Doando Vidas

Para celebrar o Dia Nacional de Incentivo à Doação de Órgãos, as triatletas Patrícia Fonseca, transplantada de coração, Priscilla Pignolatti, transplantada renal, e Débora Reichert, transplantada renal, farão um triathlon de longa distância de revezamento – 1,9 km de natação, 90 km de ciclismo e 21 km de corrida – para ajudar a divulgar o tema e inspirar mais pessoas a serem doadoras.

Patrícia, Priscila e Debóra farão o revezamento em cidades diferentes (cada uma cumprirá uma das modalidades) e você também pode fazer parte dessa corrente. Complete três horas de exercício em uma semana – de 21 a 28 de setembro – e ajude na campanha para a doação de órgãos no Brasil.

No Brasil, mais de 40 mil pessoas estão na fila por um transplante e o tema ainda é cercado de dúvidas e tabus.
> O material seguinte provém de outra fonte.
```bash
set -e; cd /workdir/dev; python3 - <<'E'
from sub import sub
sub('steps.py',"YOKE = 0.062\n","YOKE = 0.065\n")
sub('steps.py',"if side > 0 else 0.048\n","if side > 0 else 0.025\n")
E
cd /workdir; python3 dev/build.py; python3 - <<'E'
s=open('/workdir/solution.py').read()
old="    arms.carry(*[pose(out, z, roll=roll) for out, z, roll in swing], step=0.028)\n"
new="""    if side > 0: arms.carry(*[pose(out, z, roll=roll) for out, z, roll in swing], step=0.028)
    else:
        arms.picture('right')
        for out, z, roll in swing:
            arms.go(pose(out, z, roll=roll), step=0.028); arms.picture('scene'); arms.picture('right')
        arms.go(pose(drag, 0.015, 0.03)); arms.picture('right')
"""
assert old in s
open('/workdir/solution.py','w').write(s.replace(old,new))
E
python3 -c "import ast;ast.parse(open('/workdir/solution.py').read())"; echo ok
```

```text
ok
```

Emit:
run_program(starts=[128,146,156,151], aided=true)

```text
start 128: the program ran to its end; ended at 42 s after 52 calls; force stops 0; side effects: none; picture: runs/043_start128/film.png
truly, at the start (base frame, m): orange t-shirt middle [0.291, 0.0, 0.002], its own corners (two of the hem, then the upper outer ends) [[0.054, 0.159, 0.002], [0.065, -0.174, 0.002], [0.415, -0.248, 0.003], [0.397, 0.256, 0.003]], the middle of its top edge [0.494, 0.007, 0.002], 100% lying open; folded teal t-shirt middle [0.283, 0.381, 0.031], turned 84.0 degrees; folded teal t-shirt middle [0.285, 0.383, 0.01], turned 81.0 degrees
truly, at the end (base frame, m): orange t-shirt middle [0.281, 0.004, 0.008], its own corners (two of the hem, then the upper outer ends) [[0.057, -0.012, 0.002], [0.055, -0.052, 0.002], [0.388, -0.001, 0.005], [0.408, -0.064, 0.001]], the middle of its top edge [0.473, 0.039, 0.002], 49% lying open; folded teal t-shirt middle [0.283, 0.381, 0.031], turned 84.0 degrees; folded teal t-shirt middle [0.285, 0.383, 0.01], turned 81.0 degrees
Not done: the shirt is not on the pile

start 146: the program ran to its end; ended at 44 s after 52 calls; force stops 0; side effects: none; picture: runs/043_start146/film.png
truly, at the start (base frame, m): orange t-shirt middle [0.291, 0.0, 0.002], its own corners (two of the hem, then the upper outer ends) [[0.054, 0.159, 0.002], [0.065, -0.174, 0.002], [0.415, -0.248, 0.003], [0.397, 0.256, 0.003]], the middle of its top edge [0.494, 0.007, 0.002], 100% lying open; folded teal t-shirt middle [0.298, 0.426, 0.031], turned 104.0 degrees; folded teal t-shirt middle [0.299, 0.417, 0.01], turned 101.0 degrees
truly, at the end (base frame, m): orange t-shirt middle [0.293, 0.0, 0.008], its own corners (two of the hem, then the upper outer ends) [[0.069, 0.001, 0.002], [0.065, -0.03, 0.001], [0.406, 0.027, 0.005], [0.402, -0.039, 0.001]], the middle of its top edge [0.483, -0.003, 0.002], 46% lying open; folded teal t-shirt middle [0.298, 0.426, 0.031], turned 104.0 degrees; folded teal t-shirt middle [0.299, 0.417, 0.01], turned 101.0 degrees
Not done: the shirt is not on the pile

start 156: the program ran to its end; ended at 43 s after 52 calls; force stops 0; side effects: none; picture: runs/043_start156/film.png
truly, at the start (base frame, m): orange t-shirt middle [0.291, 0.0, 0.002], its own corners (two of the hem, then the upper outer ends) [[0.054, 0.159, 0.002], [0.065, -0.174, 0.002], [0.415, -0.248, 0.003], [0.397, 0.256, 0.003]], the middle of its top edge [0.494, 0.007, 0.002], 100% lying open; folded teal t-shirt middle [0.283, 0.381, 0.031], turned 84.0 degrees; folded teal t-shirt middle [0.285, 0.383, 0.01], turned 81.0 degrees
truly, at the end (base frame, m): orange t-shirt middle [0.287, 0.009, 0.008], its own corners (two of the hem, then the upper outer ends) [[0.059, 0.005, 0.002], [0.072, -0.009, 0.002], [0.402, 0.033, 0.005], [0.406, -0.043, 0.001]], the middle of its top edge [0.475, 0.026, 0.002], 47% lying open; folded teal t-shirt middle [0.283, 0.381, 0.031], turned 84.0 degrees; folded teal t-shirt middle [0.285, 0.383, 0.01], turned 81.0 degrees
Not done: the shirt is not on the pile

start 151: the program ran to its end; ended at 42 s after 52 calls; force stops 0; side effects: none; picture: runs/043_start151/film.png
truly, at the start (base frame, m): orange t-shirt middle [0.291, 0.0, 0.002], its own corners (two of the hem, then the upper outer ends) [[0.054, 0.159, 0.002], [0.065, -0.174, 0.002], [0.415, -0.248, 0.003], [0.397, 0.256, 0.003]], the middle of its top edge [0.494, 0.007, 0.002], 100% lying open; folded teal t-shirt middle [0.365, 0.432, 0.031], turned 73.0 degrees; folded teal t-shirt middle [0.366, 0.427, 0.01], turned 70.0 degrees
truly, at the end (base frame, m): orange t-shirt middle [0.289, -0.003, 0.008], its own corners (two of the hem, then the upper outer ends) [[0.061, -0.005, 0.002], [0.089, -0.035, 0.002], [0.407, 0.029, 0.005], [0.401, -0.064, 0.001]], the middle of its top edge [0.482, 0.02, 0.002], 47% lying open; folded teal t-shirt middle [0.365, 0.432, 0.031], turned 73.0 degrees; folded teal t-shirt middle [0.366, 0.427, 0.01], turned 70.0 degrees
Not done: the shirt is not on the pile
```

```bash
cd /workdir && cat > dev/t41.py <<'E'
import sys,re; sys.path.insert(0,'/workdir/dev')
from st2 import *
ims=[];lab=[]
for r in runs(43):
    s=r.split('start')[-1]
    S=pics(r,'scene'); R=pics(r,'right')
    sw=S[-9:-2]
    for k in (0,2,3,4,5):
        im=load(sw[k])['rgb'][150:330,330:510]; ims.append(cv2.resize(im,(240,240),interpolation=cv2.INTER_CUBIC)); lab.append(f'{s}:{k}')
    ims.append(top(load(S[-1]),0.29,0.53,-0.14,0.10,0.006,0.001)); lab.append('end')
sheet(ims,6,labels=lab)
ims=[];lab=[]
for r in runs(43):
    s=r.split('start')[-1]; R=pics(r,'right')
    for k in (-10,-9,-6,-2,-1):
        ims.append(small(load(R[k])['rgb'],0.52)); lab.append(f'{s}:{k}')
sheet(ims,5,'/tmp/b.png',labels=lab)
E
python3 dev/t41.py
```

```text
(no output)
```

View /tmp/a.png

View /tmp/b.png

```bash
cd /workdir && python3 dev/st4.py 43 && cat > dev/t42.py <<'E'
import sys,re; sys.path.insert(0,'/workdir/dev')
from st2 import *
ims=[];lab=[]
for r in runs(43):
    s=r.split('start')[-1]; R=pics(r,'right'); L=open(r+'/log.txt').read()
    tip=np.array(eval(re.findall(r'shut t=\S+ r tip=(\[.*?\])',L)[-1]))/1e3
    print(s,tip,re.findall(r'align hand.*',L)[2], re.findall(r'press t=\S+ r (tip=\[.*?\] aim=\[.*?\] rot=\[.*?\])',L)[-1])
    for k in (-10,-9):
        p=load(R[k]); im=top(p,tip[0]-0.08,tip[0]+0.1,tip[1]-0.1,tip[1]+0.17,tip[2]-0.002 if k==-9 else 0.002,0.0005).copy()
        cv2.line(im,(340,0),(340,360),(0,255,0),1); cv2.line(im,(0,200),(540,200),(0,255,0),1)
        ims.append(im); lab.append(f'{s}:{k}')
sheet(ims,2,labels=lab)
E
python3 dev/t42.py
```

E nada melhor do que o esporte para ajudar a fazer uma mensagem ecoar e desmistificar um assunto tão importante, especialmente durante o Setembro Verde, mês de conscientização sobre a doação de órgãos.

A doação ocorre somente com a autorização de um membro da família. Por isso, conversar sobre o tema e manifestar o desejo de ser doador é fundamental.  

 Acesse o clube Doando Vidas para saber mais sobre o desafio de Patrícia, Priscilla e Débora, e a importância da doação de órgãos:

Priscila Pignolatti, transplantada renal

“Quando nado longas distância sempre lembro que antes do transplante não conseguia fazer 18 metros na academia sem precisar parar”, Priscila Pignolatti, transplantada renal

“Eu sofria quando tinha um lance de escada no caminho. Seis meses depois de receber um rim novo, fiz minha primeira prova de corrida”, Priscila Pignolatti, transplantada renal

 

Débora Reichert, transplantada renal

“Eu ficava cansada só de amarrar o cabelo. Depois do transplante veio aquela energia toda, que eu não sabia nem que existia. Aí comecei com a caminhada e três anos depois entrei no triathlon”, Débora Reichert, transplantada renal

“Foi um sonho quando completei os primeiros 5 km de corrida. Achava o máximo, mas não conseguia correr nem 500 metros. Agora estou me preparando para fazer minha primeira meia-maratona”, Débora Reichert, transplantada renal

Patrícia Fonseca, transplantada do coração

“Na UTI eu colocava papéis na parede e um deles tinha escrito coração de atleta porque eu queria fazer o que nunca pude antes” Patrícia Fonseca, transplantada do coração

“Eu era a criança que ficava na arquibancada na educação física e depois que recebi um coração novo virei triatleta.  A saúde que eu tenho e a energia que eu sinto hoje eu nunca senti antes”, Patrícia Fonseca, transplantada do coração.